The Court then examined whether the restriction can be justified by overriding reasons in the public interest. The Court considered and rejected possible justifications based on the need to ensure a balanced allocation of taxing rights, the need to safeguard the coherence of the German tax system, and the need to ensure the effectiveness of fiscal supervision.
This clause allows a derogation from the prohibition on all restrictions existing on December 31, 1993 to the free movement of capital between Member States and third countries, where such capital movements involve direct investment, establishment, the provision of financial services or the admission of securities to capital markets. In the case at hand, the ECJ ruled that since the fund held interests of less than 1% in the German companies, it held a portfolio investment rather than a direct investment and portfolio investments do not fall within the scope of the standstill clause.

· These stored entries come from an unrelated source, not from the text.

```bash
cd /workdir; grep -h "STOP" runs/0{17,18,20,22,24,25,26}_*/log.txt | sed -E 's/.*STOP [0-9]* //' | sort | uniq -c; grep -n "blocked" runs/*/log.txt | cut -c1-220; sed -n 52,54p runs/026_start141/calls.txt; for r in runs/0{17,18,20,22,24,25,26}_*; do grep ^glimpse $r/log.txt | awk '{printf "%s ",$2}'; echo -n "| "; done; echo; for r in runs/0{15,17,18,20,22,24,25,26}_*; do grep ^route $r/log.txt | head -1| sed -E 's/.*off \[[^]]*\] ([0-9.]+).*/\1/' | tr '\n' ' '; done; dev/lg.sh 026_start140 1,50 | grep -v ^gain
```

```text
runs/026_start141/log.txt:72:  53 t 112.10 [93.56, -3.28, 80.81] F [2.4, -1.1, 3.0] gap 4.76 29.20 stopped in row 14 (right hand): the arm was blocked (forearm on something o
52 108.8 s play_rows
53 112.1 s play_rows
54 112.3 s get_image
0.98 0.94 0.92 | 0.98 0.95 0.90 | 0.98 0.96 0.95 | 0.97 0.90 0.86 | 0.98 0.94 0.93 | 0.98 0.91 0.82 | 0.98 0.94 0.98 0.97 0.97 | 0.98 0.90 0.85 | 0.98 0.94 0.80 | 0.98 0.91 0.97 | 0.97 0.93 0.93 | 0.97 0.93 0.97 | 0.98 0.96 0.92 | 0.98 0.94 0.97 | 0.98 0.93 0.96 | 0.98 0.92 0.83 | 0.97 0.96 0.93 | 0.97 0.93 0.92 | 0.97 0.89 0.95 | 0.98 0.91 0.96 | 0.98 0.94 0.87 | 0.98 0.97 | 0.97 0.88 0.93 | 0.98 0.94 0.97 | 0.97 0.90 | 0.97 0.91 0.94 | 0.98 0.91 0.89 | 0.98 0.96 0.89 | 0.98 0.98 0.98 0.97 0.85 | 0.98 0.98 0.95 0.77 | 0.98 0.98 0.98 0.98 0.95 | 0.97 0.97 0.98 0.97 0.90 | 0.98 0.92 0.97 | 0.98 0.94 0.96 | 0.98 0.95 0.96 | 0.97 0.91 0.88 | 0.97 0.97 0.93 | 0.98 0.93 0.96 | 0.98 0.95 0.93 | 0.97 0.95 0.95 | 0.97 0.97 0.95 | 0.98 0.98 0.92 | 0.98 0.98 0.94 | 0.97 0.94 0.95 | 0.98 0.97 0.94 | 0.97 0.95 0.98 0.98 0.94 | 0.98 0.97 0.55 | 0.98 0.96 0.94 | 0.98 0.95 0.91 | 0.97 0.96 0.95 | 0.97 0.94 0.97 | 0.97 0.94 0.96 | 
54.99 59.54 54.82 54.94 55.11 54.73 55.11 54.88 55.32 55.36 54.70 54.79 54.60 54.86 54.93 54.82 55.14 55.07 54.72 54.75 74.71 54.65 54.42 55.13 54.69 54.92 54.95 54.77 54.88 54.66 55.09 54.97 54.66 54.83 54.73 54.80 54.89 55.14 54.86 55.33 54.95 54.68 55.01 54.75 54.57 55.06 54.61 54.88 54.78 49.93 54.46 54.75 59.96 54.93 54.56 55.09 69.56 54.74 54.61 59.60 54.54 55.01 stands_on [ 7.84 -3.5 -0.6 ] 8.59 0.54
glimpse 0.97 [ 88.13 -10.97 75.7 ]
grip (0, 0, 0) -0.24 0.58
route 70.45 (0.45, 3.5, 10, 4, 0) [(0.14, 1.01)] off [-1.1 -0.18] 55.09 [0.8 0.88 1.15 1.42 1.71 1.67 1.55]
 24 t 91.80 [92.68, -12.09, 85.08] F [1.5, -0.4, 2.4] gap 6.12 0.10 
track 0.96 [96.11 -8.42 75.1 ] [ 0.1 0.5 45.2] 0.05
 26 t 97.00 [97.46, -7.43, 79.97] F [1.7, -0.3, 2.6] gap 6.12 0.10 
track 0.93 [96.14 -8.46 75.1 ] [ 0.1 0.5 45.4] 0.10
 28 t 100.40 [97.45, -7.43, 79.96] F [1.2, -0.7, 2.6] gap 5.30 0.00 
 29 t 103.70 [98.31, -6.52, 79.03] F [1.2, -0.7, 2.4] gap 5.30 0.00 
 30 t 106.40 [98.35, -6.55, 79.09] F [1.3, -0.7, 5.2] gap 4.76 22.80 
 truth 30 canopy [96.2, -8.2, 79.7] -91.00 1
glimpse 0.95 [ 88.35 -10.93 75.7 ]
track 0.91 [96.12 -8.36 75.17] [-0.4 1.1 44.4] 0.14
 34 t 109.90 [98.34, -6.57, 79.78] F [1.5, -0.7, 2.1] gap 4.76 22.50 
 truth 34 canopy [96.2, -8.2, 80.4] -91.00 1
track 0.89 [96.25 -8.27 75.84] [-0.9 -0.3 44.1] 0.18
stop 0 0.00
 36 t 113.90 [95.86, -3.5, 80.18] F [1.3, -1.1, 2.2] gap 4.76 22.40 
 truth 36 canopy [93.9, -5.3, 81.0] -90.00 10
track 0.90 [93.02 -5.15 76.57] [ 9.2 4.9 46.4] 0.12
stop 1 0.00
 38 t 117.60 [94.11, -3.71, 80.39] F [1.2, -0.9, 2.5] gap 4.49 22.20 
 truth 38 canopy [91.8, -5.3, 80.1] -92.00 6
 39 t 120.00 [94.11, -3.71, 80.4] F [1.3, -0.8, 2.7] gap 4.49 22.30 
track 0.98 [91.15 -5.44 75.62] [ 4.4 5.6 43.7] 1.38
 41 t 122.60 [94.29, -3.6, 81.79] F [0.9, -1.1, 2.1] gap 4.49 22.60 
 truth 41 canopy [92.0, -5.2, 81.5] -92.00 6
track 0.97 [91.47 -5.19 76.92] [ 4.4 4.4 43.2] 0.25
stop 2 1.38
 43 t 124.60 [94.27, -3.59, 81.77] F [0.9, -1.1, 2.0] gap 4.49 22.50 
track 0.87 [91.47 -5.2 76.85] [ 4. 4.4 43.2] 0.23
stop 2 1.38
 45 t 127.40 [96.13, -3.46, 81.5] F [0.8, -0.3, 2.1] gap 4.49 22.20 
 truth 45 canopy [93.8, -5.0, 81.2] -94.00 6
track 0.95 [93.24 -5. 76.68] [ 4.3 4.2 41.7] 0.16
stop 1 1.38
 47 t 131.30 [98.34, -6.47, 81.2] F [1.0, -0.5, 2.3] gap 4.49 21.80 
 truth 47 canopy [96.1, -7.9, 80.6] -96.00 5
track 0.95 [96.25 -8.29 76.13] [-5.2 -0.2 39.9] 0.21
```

On 10 October 2019, the European Commission reviewed the list of countries classified as tax heavens and removed Switzerland from the grey list after deciding that the country had delivered its commitments to make its tax rules compliant with EU standards.
In order to avoid foreign investors leaving Switzerland, it is very likely that cantons will replace some tax privileges with other forms of incentive measures, such lower standard company tax rates.
Additionally, the EU removed the Indian Ocean island of Mauritius, Albania, Costa Rica and Serbia from its grey list, leaving 32 grey-listed jurisdictions. Jurisdictions remaining on this list include Australia, Thailand, Turkey and Morocco.
Nine jurisdictions remain blacklisted: Belize, Fiji, Oman, Samoa, Trinidad and Tobago, Vanuatu and the three US territories of American Samoa, US Virgin Islands and Guam.
France and Luxembourg signed a Double Tax Treaty (“DTT”) in March 2018 for the avoidance of double taxation and the prevention of tax evasion and fraud. The DTT will apply as from 1 January 2020.
One of the most significant features of the DTT is the use by France of the credit method to eliminate double taxation on employment income of cross-border workers. For a French tax resident the use of the credit method means that, as a first step, France calculates French income tax on the Luxembourg-source employment income and, as a second step, it would grant a credit for any Luxembourg tax paid on the same income against French tax.
On October 10, 2019, the Minister of Finance, Pierre Gramegna, and the French Minister of the Economy and Finance, Bruno Le Maire, signed in Luxembourg, an protocol to amend the DTT.
Pursuant to protocol, France would be returning to the previously applied method of avoidance of double taxation on employment income, which is the exemption method. This means that cross-border workers will not be liable to pay taxes on their Luxembourg-source employment income in France.